Il ritardo logistico costa caro all’Italia

ITALIA. Le sfide che il nostro Paese si trova ad affrontare sono condizionate in misura rilevante dal livello di sviluppo logistico e infrastrutturale.

Oggi ci troviamo molto spesso a fare i conti con un collo di bottiglia che non consente ai nostri settori produttivi, in misura più o meno consistente, di esprimere appieno le loro elevate capacità in campo internazionale. Secondo gli ultimi dati elaborati da Istat e Sace, il ritardo logistico dell’Italia è costato oltre 93 miliardi di euro di mancate esportazioni nel 2022, pari al 15% del valore complessivo dell’export nazionale. Il settore alimentare, a causa dell’alta deperibilità dei prodotti e dell’elevata capillarità del tessuto produttivo, è tra i più colpiti con 9 miliardi di perdite, nonostante abbia raggiunto a fine 2022 valori record con 61 miliardi di esportazioni. Effetti ancora più critici si rilevano in altri settori. Nel tessile con 9,7 miliardi di euro, nei metalli e manufatti con 11 miliardi, nei prodotti chimici con 16,8 miliardi. Al primo posto si colloca il settore delle macchine e degli apparecchi meccanici, che registra un danno stimato di 23,1 miliardi di euro.

Il nostro modello logistico si presenta da tempo ampiamente sbilanciato. L’80% delle merci movimentate viaggia su gomma con valori che posizionano l’Italia ai primi posti in Europa e che risultano superiori anche alla media Ue, pari al 77%. La rete ferroviaria si ferma ad appena il 13% delle merci movimentate e pesa enormemente l’assenza di doppi binari presenti solo nel 43% delle linee. Emerge anche in modo evidente il gap tra le aree del Paese, con il Mezzogiorno che risente di un ritardo logistico nettamente superiore. Per poter ridimensionare questo squilibrio logistico, è cruciale avviare strategie immediate che, sfruttando le opportunità rese possibili dai fondi messi a disposizione del Pnrr, si concentrino su interventi in grado di accrescere e ammodernare la rete ferroviaria rendendola agevolmente fruibile in tutto il territorio nazionale. Altrettanto dovrà essere fatto per l’aggiornamento della rete autostradale che è ancora carente in molte zone e in altre si presenta satura.
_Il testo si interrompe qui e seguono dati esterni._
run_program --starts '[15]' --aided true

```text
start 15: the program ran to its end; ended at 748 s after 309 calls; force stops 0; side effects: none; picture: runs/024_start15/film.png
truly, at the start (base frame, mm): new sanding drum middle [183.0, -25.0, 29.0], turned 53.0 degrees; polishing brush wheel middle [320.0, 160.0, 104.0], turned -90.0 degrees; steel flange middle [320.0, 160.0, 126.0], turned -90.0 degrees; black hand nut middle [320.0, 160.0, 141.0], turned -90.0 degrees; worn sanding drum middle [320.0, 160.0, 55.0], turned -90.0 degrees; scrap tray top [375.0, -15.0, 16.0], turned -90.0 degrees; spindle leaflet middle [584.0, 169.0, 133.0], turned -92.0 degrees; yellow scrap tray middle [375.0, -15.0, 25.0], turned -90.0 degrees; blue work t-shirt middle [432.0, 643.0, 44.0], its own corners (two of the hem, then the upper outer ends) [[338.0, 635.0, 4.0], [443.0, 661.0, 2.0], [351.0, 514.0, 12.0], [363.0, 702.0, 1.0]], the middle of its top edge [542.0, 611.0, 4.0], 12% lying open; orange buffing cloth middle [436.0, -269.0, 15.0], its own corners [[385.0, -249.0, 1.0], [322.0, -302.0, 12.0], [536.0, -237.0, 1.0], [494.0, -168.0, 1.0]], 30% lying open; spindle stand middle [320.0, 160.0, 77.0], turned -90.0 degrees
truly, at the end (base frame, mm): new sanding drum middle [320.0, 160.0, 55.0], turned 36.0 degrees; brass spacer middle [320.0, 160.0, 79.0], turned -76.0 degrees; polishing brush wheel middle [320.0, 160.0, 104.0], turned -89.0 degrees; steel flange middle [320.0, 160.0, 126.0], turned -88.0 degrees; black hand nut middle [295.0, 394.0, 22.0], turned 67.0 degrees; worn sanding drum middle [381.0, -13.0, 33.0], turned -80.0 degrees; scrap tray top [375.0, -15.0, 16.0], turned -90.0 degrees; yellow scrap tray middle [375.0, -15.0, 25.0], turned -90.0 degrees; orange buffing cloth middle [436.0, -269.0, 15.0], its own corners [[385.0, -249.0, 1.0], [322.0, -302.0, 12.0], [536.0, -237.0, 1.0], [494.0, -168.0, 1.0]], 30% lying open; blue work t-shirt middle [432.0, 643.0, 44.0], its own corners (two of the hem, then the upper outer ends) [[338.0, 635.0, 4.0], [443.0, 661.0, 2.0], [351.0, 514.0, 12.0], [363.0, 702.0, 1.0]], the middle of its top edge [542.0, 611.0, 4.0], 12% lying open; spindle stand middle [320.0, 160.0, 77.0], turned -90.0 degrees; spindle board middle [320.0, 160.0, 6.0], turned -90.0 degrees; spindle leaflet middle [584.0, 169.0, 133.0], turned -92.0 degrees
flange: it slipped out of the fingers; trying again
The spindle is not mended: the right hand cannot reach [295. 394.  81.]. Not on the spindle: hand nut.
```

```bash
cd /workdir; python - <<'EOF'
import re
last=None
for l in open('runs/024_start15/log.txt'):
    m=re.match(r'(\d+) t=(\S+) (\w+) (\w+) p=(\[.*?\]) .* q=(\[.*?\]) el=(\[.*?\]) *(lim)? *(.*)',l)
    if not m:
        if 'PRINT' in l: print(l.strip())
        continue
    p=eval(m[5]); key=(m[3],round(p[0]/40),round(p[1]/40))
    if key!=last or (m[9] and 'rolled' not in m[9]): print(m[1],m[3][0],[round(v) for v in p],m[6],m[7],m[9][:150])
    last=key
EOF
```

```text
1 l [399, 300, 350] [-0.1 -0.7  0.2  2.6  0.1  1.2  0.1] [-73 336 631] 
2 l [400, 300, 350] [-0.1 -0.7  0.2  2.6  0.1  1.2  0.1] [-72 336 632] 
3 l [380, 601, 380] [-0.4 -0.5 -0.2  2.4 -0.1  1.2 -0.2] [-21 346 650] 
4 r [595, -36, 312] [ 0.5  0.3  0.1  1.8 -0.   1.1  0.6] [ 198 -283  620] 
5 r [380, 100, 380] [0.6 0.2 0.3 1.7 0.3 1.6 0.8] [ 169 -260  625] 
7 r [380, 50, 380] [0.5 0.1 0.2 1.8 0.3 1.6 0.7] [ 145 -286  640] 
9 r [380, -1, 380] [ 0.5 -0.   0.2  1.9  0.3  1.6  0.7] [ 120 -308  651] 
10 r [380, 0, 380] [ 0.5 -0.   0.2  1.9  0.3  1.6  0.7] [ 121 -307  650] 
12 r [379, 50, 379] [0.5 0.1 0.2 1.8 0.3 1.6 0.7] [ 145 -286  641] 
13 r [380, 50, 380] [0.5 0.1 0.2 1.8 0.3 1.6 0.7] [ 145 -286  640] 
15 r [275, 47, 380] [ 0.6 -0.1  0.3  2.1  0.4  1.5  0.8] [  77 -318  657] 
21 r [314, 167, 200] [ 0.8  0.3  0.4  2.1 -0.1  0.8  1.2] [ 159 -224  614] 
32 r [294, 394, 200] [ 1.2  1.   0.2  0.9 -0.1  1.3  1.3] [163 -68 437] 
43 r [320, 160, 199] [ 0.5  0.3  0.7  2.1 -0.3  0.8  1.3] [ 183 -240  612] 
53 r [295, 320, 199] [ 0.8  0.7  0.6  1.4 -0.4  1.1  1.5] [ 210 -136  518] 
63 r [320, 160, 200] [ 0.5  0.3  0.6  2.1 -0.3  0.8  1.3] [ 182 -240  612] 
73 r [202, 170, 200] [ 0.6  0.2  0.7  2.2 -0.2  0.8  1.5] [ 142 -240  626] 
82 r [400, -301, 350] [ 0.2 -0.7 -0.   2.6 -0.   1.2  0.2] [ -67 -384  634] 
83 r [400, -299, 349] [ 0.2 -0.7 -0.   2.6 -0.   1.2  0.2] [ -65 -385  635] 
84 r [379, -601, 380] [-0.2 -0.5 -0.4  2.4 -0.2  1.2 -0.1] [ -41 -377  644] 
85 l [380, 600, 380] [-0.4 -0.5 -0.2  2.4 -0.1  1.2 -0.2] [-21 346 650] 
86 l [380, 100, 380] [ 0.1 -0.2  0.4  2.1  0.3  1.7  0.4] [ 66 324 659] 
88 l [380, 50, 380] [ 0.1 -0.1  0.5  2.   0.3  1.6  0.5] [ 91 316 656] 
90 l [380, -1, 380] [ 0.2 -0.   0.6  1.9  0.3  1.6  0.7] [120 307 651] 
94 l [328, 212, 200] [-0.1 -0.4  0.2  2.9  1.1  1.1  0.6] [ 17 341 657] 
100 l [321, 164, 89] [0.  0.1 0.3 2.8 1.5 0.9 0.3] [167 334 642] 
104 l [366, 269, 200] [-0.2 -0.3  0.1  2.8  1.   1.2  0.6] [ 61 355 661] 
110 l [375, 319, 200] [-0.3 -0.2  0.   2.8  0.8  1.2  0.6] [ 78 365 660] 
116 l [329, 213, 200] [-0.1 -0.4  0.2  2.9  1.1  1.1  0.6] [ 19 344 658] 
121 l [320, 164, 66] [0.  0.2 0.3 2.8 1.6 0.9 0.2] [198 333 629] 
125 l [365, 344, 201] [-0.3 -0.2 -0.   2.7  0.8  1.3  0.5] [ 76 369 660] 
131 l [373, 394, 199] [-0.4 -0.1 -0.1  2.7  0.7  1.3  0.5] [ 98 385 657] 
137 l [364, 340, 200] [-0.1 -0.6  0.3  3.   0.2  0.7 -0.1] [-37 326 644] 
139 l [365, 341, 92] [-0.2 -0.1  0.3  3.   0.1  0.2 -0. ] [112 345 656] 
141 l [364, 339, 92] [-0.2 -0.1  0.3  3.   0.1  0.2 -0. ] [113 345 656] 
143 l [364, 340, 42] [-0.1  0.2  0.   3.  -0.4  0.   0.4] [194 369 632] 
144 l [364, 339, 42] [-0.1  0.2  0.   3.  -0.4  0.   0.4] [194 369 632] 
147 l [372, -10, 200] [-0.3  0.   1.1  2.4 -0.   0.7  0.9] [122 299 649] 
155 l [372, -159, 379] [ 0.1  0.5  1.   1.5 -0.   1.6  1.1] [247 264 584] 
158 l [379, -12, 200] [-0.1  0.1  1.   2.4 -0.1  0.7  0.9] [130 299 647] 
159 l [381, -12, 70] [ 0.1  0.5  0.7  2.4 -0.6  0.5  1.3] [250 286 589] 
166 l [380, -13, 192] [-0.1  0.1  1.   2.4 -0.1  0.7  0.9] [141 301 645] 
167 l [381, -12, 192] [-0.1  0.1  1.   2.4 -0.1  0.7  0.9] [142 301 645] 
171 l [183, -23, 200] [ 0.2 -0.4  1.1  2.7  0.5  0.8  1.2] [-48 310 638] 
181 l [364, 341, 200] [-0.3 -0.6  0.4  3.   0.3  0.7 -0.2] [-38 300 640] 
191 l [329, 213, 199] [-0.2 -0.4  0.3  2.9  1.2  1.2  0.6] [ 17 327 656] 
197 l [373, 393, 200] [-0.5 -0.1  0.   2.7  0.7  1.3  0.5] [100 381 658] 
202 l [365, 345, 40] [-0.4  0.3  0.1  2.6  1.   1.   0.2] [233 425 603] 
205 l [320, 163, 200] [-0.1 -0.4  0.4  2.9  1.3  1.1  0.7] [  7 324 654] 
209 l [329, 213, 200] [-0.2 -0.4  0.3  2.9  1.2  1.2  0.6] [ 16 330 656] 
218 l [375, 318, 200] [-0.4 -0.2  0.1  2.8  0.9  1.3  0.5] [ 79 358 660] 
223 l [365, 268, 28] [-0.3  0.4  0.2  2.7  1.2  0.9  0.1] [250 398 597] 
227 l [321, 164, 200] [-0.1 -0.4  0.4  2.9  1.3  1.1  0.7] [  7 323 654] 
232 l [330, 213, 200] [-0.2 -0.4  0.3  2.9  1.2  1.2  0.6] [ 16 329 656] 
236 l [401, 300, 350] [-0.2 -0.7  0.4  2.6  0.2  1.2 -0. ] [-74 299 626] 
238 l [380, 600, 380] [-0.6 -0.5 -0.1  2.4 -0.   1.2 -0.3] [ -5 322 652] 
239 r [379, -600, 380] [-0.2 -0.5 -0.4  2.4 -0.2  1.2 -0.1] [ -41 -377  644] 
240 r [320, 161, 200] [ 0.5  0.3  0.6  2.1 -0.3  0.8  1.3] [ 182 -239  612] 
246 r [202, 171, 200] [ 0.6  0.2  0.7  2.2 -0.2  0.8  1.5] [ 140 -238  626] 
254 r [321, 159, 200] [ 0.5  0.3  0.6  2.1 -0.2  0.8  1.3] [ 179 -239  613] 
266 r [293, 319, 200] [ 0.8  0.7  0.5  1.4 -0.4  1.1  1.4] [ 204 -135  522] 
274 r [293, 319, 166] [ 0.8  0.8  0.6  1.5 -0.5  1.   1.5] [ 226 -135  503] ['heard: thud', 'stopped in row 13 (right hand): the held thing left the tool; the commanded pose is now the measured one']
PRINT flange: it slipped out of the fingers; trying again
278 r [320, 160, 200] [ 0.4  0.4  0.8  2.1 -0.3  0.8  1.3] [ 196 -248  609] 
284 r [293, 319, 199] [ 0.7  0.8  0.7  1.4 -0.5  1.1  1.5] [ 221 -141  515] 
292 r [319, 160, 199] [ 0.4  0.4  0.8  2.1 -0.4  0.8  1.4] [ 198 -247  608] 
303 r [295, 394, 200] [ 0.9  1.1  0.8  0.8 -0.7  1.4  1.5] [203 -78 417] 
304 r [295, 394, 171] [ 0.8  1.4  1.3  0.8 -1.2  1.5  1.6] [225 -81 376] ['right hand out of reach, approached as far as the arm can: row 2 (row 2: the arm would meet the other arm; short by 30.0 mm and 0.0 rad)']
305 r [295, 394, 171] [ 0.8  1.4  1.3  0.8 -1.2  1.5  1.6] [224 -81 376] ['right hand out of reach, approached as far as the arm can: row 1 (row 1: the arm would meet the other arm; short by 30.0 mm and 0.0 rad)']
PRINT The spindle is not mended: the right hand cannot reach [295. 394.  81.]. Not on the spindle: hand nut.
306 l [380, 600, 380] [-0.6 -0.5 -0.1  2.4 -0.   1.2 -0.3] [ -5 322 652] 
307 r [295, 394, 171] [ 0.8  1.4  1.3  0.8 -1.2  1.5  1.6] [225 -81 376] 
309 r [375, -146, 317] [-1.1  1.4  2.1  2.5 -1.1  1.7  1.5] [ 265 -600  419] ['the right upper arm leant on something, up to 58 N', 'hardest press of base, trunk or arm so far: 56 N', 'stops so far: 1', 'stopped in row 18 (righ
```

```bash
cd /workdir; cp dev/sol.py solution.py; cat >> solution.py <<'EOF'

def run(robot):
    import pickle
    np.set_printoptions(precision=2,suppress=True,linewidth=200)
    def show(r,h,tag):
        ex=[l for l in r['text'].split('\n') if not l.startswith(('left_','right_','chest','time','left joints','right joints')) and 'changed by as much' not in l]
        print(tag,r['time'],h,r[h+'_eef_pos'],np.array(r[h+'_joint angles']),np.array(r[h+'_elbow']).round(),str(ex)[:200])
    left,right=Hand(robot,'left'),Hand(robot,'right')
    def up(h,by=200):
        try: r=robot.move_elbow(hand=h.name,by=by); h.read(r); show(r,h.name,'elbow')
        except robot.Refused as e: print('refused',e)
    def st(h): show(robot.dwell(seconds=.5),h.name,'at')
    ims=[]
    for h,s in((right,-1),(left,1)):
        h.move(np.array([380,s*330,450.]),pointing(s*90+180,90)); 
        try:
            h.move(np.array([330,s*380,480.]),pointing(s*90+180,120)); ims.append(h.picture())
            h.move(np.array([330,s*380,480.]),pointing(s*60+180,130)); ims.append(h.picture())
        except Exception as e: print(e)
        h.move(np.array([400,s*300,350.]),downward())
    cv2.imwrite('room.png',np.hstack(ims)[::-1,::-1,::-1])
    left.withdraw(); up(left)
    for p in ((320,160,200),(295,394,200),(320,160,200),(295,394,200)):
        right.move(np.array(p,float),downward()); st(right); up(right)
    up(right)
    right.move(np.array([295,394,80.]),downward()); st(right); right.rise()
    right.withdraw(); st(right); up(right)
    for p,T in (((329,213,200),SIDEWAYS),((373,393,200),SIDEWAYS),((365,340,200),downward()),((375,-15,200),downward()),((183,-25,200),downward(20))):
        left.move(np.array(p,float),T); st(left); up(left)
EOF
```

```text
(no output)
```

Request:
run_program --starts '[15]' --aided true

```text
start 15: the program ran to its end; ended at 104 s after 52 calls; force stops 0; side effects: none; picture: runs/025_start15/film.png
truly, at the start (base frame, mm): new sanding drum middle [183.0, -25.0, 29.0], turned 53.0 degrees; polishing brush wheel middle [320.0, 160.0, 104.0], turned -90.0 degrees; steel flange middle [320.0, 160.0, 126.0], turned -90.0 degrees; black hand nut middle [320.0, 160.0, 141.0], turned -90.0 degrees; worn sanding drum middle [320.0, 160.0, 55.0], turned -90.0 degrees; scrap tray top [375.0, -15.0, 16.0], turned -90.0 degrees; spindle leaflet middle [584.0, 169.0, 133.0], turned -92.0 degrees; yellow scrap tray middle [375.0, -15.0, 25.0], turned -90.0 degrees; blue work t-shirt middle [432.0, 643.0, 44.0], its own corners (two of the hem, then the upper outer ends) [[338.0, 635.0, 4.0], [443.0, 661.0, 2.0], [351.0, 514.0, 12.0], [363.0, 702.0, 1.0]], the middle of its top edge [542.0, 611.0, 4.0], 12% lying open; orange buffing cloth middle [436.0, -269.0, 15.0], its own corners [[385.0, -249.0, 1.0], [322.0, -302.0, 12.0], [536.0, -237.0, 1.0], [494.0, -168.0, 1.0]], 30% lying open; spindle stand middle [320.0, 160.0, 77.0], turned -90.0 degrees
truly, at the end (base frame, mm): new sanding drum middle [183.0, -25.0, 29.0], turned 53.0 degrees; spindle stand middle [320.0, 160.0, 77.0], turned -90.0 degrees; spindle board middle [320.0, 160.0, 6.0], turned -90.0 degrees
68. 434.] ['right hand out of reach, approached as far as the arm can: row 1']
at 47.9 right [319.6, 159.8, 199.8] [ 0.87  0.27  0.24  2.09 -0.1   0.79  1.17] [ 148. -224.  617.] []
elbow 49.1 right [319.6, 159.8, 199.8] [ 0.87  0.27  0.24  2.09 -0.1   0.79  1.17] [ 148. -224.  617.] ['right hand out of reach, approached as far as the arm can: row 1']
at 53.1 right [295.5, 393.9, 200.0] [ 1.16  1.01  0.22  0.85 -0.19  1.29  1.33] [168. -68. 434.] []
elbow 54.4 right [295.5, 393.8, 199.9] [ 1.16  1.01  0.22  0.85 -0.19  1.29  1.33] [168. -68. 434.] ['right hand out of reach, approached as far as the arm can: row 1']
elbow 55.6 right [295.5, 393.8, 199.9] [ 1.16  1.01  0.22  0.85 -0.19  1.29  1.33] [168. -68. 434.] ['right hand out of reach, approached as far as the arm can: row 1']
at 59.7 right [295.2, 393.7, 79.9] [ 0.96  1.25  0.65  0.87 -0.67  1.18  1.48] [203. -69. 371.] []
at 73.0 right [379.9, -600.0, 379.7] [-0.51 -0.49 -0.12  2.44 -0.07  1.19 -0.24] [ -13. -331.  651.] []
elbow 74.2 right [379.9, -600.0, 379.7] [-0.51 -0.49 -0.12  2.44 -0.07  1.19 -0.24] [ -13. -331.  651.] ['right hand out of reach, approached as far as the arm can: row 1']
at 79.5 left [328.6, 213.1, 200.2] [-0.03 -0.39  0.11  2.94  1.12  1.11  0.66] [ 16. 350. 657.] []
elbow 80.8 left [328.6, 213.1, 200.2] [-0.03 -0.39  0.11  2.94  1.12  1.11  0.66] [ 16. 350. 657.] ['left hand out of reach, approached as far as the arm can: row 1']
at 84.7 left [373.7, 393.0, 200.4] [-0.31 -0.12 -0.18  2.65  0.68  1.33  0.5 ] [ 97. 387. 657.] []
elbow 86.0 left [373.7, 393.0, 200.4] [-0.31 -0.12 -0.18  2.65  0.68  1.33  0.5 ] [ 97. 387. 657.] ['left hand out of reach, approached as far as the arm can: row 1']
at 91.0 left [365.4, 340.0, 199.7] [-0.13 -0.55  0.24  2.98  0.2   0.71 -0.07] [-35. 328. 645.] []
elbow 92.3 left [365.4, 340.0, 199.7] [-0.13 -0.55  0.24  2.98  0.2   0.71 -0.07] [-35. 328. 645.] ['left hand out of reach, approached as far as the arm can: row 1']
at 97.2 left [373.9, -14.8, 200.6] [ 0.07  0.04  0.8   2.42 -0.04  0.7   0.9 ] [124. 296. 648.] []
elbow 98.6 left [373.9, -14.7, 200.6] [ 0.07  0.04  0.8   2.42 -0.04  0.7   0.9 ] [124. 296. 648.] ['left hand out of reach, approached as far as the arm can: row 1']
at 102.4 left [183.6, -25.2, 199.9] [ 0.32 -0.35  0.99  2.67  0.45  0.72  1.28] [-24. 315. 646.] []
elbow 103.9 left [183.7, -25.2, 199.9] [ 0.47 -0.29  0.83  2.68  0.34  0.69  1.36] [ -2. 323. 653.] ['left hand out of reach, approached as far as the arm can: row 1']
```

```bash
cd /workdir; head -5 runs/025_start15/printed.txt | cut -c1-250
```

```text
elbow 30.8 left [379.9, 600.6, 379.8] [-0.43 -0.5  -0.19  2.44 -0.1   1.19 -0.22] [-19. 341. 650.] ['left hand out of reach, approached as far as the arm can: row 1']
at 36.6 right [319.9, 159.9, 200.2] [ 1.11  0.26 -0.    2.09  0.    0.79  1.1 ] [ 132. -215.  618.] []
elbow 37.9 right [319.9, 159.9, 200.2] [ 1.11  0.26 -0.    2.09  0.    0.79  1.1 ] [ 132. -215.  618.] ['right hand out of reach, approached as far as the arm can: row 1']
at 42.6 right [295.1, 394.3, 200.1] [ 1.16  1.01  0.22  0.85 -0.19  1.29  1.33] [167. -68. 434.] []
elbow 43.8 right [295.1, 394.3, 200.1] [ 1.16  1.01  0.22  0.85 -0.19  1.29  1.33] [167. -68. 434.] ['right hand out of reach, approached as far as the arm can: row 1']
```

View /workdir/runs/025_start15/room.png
L’insieme di questi interventi dovrà mirare a rendere possibile uno sviluppo sinergico di diverse alternative, in un’ottica di «intermodalità».

Un’iniziativa molto interessante e per molti versi innovativa che si muove in tale direzione è quella rappresentata dall’accordo intervenuto tra Msc, una delle più grandi compagnie di trasporto marittimo di cui è proprietario Gianluigi Aponte, e la rete ferroviaria Italo fondata da Luca di Montezemolo e da altri soci come Alberto Bombassei e Isabella Seragnoli. L’accordo ha riguardato anche Italbus, la controllata di Italo che si occupa di trasporto su strada. L’operazione, che dovrà essere approvata dalle autorità di regolazione europee, ha un valore di 4,2 miliardi di euro e andrà a modificare significativamente l’assetto azionario di Italo. Msc avrà il controllo della società con il 49,2%c, i soci storici avranno ciascuno lo O,5% ed è previsto che Luca Cordero di Montezemolo mantenga la presidenza. L’investimento di Msc in Italo rientra in un piano più ampio della società che si propone di diventare un gruppo integrato di logistica attivo sia nel trasporto marittimo che in quello terrestre. Al riguardo Aponte ha dichiarato: «L’accordo riflette l’obiettivo del nostro gruppo di sviluppare ulteriormente modalità di trasporto sostenibili sia per passeggeri che per le merci». Da parte sua Montezemolo ha tenuto a mettere in risalto che «con questa operazione si crea il primo polo intermodale d’Europa».

È molto importante che questa iniziativa, partita da imprenditori italiani, possa essere da stimolo per tutte gli interventi di ammodernamento delle reti ferroviarie e autostradali. Spetta al ministero delle Infrastrutture e dei trasporti assumersi la responsabilità di operare presto e bene in questa direzione.